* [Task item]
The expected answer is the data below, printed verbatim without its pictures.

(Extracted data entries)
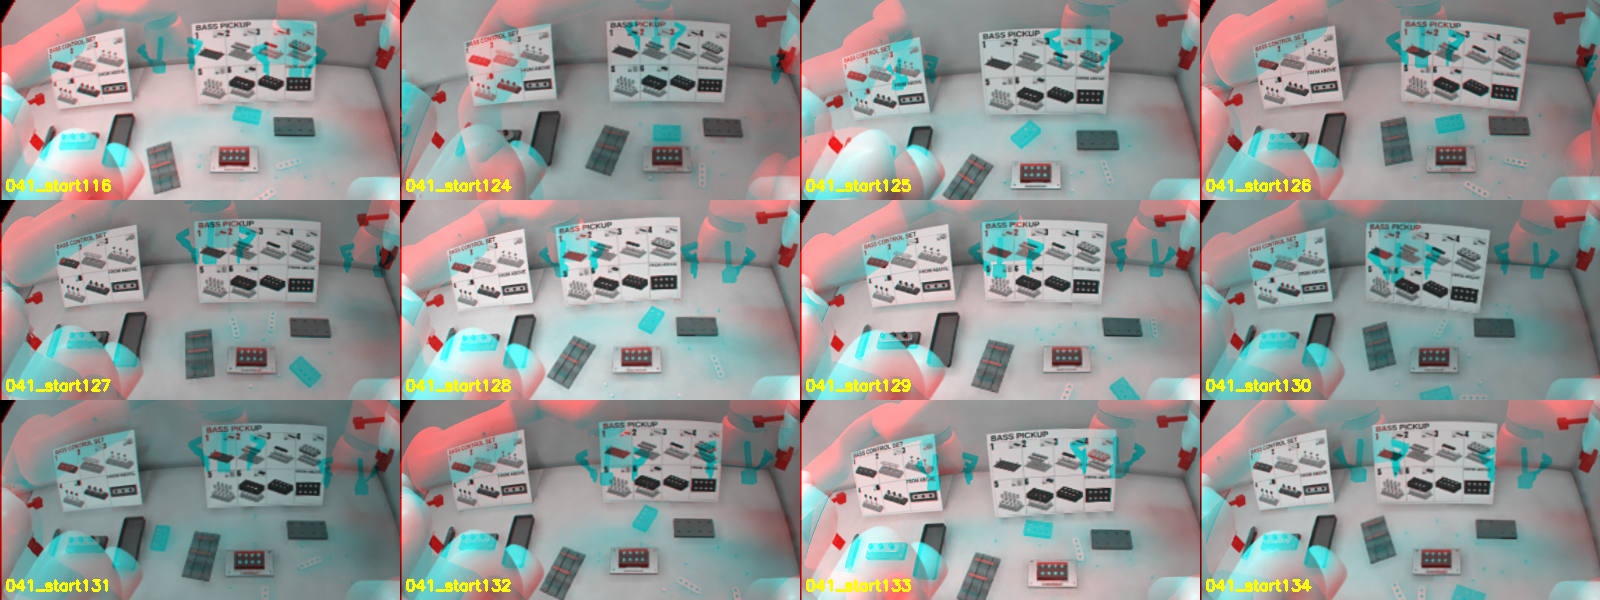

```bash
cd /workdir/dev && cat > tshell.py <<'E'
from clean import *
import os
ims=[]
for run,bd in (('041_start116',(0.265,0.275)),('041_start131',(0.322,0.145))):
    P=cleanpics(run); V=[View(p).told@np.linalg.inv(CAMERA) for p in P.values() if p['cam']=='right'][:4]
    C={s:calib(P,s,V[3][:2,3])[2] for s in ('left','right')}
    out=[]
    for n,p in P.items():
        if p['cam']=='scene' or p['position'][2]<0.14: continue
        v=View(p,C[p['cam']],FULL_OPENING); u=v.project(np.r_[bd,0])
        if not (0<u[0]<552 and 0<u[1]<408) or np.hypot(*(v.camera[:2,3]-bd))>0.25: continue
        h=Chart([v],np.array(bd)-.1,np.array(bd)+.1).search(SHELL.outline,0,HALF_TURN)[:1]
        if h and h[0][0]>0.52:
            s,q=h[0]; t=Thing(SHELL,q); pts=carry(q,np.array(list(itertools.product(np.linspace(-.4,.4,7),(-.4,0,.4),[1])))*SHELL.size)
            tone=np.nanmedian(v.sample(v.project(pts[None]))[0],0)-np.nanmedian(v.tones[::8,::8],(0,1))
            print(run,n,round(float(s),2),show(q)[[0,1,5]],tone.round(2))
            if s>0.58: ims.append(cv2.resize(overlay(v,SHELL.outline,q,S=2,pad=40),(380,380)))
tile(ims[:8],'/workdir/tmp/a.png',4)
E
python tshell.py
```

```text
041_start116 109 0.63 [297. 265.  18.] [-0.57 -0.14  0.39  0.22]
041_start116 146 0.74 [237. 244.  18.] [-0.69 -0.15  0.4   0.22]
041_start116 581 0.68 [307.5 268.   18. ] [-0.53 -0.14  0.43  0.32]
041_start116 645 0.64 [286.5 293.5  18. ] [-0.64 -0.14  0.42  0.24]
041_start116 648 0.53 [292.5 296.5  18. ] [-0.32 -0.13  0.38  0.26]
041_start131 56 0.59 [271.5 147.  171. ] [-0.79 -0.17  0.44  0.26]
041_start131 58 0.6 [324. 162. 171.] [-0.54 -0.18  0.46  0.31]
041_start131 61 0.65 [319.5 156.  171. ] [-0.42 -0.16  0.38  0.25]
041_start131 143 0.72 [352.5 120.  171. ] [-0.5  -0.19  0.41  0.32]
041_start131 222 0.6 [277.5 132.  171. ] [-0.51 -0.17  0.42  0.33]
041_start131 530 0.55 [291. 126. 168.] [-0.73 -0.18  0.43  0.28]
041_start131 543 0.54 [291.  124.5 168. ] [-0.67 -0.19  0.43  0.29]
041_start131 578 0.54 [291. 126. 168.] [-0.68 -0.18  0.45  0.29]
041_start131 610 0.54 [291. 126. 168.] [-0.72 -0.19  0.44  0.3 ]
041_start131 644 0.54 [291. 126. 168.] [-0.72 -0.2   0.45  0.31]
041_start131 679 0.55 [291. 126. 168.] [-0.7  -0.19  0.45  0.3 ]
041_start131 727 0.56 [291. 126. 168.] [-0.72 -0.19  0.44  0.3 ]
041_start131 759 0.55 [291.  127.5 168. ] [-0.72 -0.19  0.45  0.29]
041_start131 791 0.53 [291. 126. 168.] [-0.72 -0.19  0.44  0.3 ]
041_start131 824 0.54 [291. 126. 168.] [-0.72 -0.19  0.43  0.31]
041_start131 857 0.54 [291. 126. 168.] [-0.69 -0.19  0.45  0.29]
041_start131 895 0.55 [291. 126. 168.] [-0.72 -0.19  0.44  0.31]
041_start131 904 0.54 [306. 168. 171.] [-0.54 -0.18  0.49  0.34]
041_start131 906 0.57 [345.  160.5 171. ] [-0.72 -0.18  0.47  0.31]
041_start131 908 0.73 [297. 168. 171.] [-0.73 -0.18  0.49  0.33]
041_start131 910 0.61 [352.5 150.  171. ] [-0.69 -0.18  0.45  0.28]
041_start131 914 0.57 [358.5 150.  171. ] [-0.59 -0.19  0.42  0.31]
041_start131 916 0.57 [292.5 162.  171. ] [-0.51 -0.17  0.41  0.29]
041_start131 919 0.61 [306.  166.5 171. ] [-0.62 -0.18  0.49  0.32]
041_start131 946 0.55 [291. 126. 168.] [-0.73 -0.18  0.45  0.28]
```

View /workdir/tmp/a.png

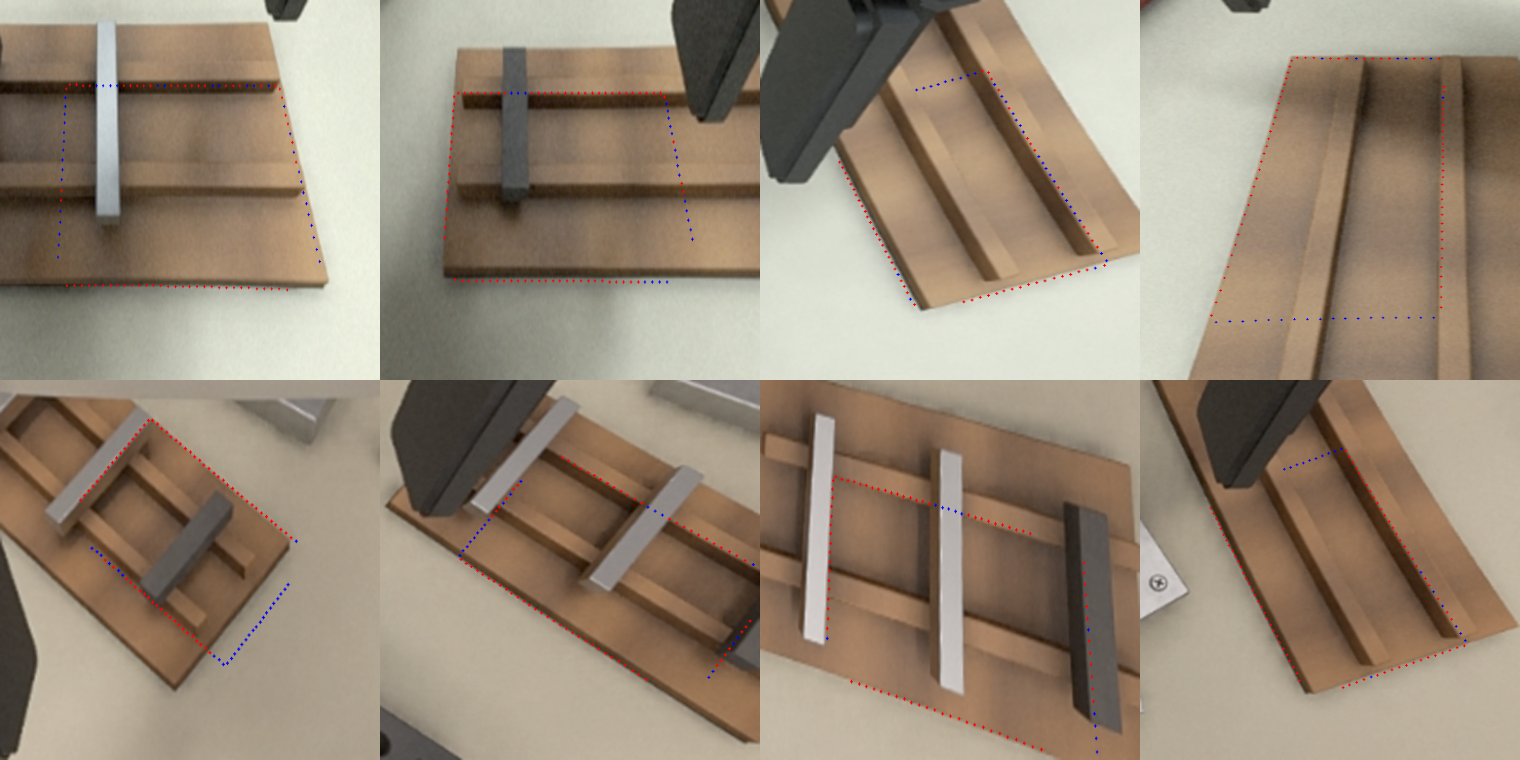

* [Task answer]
```bash
cd /workdir/dev && cat > tshell.py <<'E'
from clean import *
import os
ims=[]
for run,bd in (('041_start116',(0.265,0.275)),('041_start131',(0.322,0.145))):
    P=cleanpics(run); V=[View(p).told@np.linalg.inv(CAMERA) for p in P.values() if p['cam']=='right'][:4]
    C={s:calib(P,s,V[3][:2,3])[2] for s in ('left','right')}
    out=[]
    for n,p in P.items():
        if p['cam']=='scene' or p['position'][2]<0.14: continue
        v=View(p,C[p['cam']],FULL_OPENING); u=v.project(np.r_[bd,0])
        if not (0<u[0]<552 and 0<u[1]<408) or np.hypot(*(v.camera[:2,3]-bd))>0.25: continue
        h=Chart([v],np.array(bd)-.1,np.array(bd)+.1).search(SHELL.outline,0,HALF_TURN)[:1]
        if h and h[0][0]>0.52:
            s,q=h[0]; t=Thing(SHELL,q); pts=carry(q,np.array(list(itertools.product(np.linspace(-.4,.4,7),(-.4,0,.4),[1])))*SHELL.size)
            tone=np.nanmedian(v.sample(v.project(pts[None]))[0],0)-np.nanmedian(v.tones[::8,::8],(0,1))
            print(run,n,round(float(s),2),show(q)[[0,1,5]],tone.round(2))
            if s>0.58: ims.append(cv2.resize(overlay(v,SHELL.outline,q,S=2,pad=40),(380,380)))
tile(ims[:8],'/workdir/tmp/a.png',4)
E
python tshell.py
```

```text
041_start116 109 0.63 [297. 265.  18.] [-0.57 -0.14  0.39  0.22]
041_start116 146 0.74 [237. 244.  18.] [-0.69 -0.15  0.4   0.22]
041_start116 581 0.68 [307.5 268.   18. ] [-0.53 -0.14  0.43  0.32]
041_start116 645 0.64 [286.5 293.5  18. ] [-0.64 -0.14  0.42  0.24]
041_start116 648 0.53 [292.5 296.5  18. ] [-0.32 -0.13  0.38  0.26]
041_start131 56 0.59 [271.5 147.  171. ] [-0.79 -0.17  0.44  0.26]
041_start131 58 0.6 [324. 162. 171.] [-0.54 -0.18  0.46  0.31]
041_start131 61 0.65 [319.5 156.  171. ] [-0.42 -0.16  0.38  0.25]
041_start131 143 0.72 [352.5 120.  171. ] [-0.5  -0.19  0.41  0.32]
041_start131 222 0.6 [277.5 132.  171. ] [-0.51 -0.17  0.42  0.33]
041_start131 530 0.55 [291. 126. 168.] [-0.73 -0.18  0.43  0.28]
041_start131 543 0.54 [291.  124.5 168. ] [-0.67 -0.19  0.43  0.29]
041_start131 578 0.54 [291. 126. 168.] [-0.68 -0.18  0.45  0.29]
041_start131 610 0.54 [291. 126. 168.] [-0.72 -0.19  0.44  0.3 ]
041_start131 644 0.54 [291. 126. 168.] [-0.72 -0.2   0.45  0.31]
041_start131 679 0.55 [291. 126. 168.] [-0.7  -0.19  0.45  0.3 ]
041_start131 727 0.56 [291. 126. 168.] [-0.72 -0.19  0.44  0.3 ]
041_start131 759 0.55 [291.  127.5 168. ] [-0.72 -0.19  0.45  0.29]
041_start131 791 0.53 [291. 126. 168.] [-0.72 -0.19  0.44  0.3 ]
041_start131 824 0.54 [291. 126. 168.] [-0.72 -0.19  0.43  0.31]
041_start131 857 0.54 [291. 126. 168.] [-0.69 -0.19  0.45  0.29]
041_start131 895 0.55 [291. 126. 168.] [-0.72 -0.19  0.44  0.31]
041_start131 904 0.54 [306. 168. 171.] [-0.54 -0.18  0.49  0.34]
041_start131 906 0.57 [345.  160.5 171. ] [-0.72 -0.18  0.47  0.31]
041_start131 908 0.73 [297. 168. 171.] [-0.73 -0.18  0.49  0.33]
041_start131 910 0.61 [352.5 150.  171. ] [-0.69 -0.18  0.45  0.28]
041_start131 914 0.57 [358.5 150.  171. ] [-0.59 -0.19  0.42  0.31]
041_start131 916 0.57 [292.5 162.  171. ] [-0.51 -0.17  0.41  0.29]
041_start131 919 0.61 [306.  166.5 171. ] [-0.62 -0.18  0.49  0.32]
041_start131 946 0.55 [291. 126. 168.] [-0.73 -0.18  0.45  0.28]
```

View /workdir/tmp/a.png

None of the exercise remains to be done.